Getting Lit at Xmas

I learned my lesson last year with those awful blue-tinged “white” LED lights that I strung around the front porch post. This year it was back to good old-fashioned light bulbs.

Drive around town and you’ll see many more people using the LEDs. To me, their cold and steady glow feels sterile.

With incandescent bulbs, you’ll pay more for electricity, but they’re dirt cheap to buy. We’re talking $2.50 per hundred at Lowe’s. There are 2300 lights on that tree in this picture, so you do the math.

On Long Island, America’s headquarters for good taste and style, Newsday finds that the debate rages on, but I’m with this guy:

Keith Buerkert of Island Park, another Christmas-light fanatic, is turned off by LEDs.
“I’m still using the regular lights because I don’t like the way the LEDs shine,” said Buerkert. He has almost 12,000 incandescent lights in his display, he said, and runs a side business installing lights for neighbors.
“I don’t like the [LED’s] color. They’re not as bright as the others,” Buerkert said.

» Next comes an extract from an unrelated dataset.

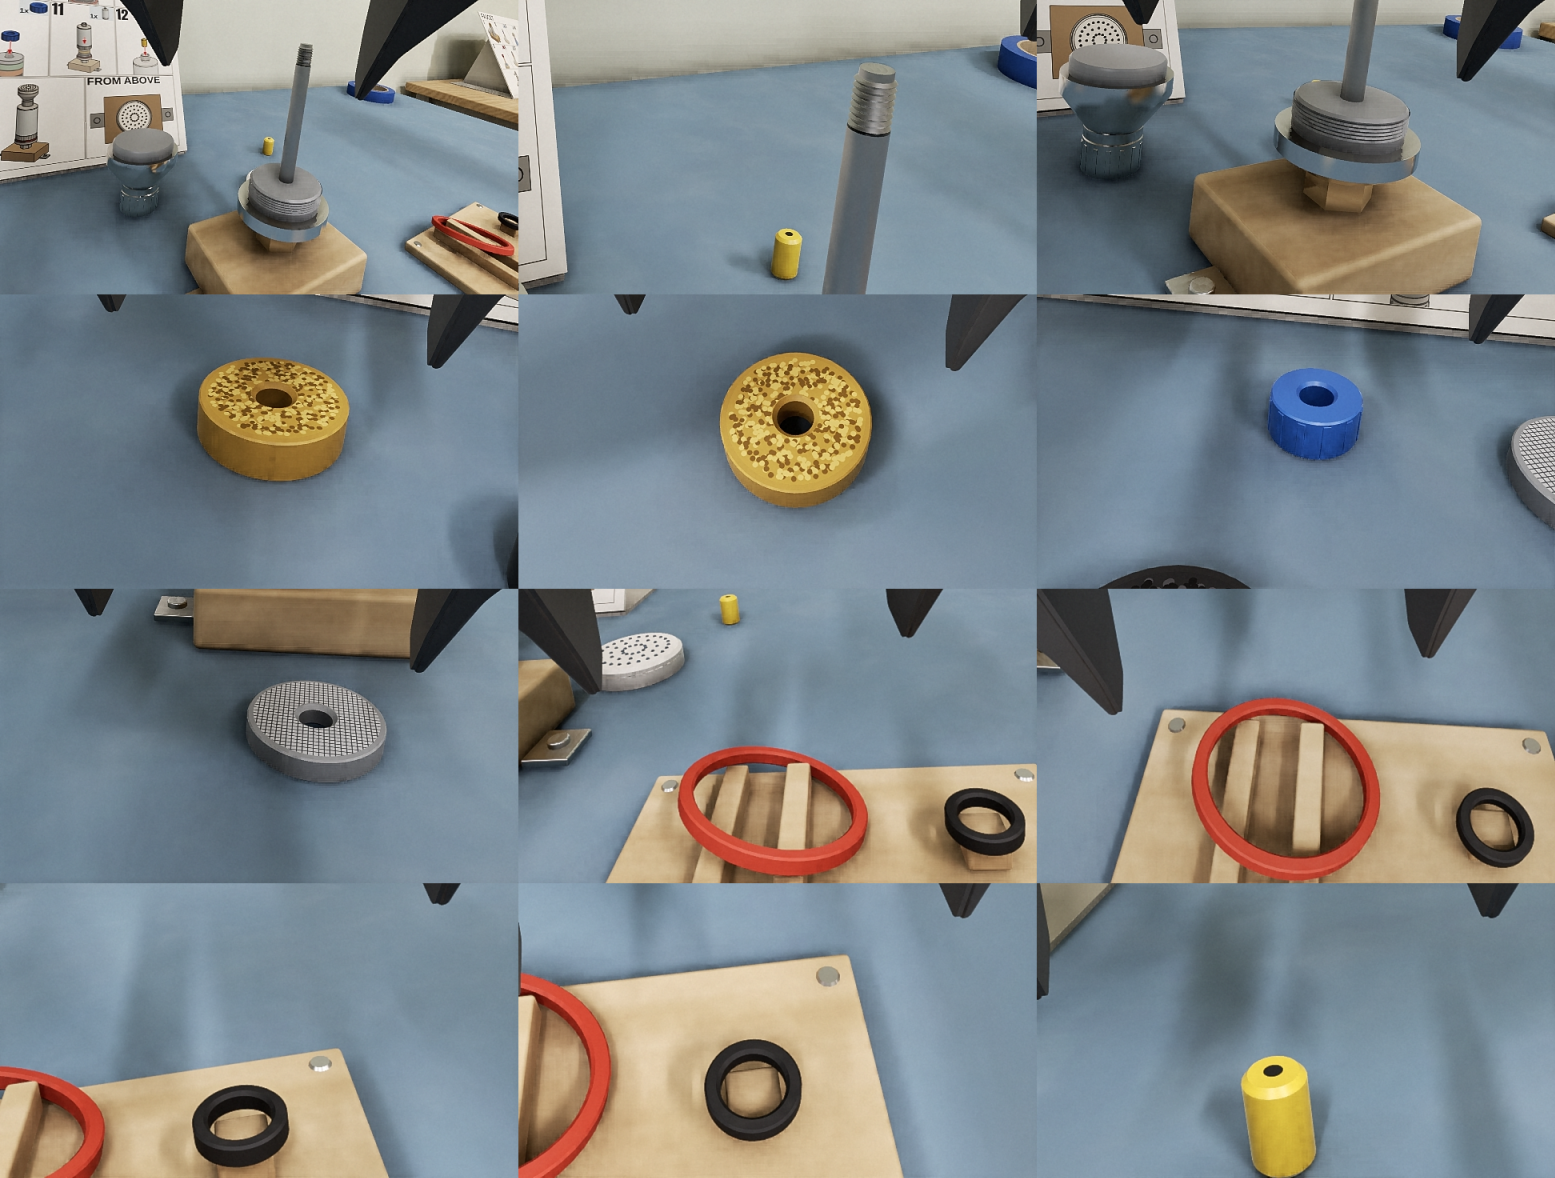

It would be goofy to romanticize something as trivial as a tiny light, but strip away the heat of an incandescent bulb, the brightly burning and fragile filament that glows hotly in the night, and you really take a little something out of Christmas.

Just call me goofy.

6 thoughts on “Getting Lit at Xmas

  1. The NY Times gets in on the act:

    Somewhere along the way, white lights came to represent a sort of sophistication; one need only behold the acres of white-only lights blanketing Fifth Avenue in recent years. (Rockefeller Center has it both ways: the big tree is drenched with multicolored lights, but the smaller ones surrounding it have white.)

  2. I figure I’d have to keep on sets of LED lights for the equivalent of an entire year to get back the “energy savings” vs. the more obvious decorative stylings of good old filament lights.

    Besides LED sounds great as an acronym but when you spell out it out – light emitting diode – it sounds like a medical treatment. I’ll side with goofy and trivial.

    1. I am interested in seeing LED’s that will replace standard household bulbs — and subsequently get rid of the compact fluorescents.